In August 1997, Ballet Memphis began constructing a new location on Trinity Rd in Cordova. The building was designed with metal and glass to give it an industrial feel and included a marquee-like sign and five sculptures of dancers to maximize its visibility from the road.

The current Ballet Memphis building is located on Madison Ave in Midtown and opened to the public in August 2017. It was designed by archimania and features a five-story rehearsal studio used for performances. That same month, Ballet Memphis sold its Trinity Rd building to Tennessee Shakespeare Company.

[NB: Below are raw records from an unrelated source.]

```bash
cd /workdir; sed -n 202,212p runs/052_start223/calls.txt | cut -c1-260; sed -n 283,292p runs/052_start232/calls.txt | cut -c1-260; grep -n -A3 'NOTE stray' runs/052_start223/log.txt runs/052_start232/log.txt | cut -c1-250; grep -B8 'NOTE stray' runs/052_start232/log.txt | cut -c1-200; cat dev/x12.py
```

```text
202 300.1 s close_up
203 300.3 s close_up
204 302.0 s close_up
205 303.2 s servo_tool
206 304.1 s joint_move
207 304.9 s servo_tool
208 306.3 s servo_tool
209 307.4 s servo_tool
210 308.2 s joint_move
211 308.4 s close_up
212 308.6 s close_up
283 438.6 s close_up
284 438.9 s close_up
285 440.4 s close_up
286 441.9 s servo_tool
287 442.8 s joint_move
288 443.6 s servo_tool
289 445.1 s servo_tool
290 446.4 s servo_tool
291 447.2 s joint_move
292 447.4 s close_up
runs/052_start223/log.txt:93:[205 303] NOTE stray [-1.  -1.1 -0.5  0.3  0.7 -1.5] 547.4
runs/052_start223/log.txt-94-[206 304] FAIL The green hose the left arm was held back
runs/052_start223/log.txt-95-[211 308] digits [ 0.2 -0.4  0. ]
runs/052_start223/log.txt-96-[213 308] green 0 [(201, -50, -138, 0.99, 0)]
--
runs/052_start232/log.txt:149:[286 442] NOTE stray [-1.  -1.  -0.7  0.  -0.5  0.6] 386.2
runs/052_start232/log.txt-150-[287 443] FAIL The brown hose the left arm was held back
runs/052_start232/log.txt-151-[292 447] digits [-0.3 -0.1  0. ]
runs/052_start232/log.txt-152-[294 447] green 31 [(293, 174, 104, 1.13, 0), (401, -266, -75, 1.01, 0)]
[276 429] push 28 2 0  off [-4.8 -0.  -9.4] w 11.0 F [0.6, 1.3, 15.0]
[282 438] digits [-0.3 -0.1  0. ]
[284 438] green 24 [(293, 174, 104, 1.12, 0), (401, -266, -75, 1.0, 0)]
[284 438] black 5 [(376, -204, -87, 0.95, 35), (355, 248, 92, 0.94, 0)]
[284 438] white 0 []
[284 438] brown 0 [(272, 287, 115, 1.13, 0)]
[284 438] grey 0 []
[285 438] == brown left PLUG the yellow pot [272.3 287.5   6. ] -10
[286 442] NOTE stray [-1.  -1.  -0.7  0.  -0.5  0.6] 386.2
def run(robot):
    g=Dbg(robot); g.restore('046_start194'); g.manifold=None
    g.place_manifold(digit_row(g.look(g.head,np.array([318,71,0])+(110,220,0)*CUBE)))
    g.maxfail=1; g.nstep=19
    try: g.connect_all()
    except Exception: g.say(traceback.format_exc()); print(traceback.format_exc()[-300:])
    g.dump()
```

In 2019, Pugh began to retire from leading Ballet Memphis, selecting Steven McMahon to succeed her as artistic director. In July 2020, Gretchen Wollert McLennon was selected by the company's board of directors as the new president and CEO.

== Dancers ==
Dancers (as of 2024–2025 season) are:
- Iori Araya
- Kennedy Ballard
- Angelina Broad
- Anwen Brown
- Cayce Cavett
- Matthew Cunningham
- Nicolas Gongora
- Cecily Khuner
- Noah Long
- Phoebe Magna
- Beth Ann Maslinoff
- Darcy McLoughlin
- Wyatt Pendelton
- Demetrious Reed
- Emilia Sandoval
- Rianna Talento
- Gretchen Vander Bloomer
- Harry Warshaw
- Rosamond Mullinax (Trainee)

== Repertoire ==
The company performs its normal October–April season at its Midtown building, the Orpheum Theater, and Playhouse on the Square. Its repertoire includes classical and contemporary choreography including retellings of stories such as Dracula and The Wizard of Oz. Ballet Memphis has performed The Nutcracker every year since 1987. In December 2020, Ballet Memphis released an abbreviated version of The Nutcracker on WKNO and their website instead of having live performances due to the COVID-19 pandemic, with the first act recorded at the Mallory–Neely House.

==Ballet Memphis School==
The Ballet Memphis School offers ballet lessons for ages 3 through adult. It is led by Brandon and Virginia Ramey.

Youth Ballet Memphis is the highest level of the school, with students practicing and performing alongside members of the professional company.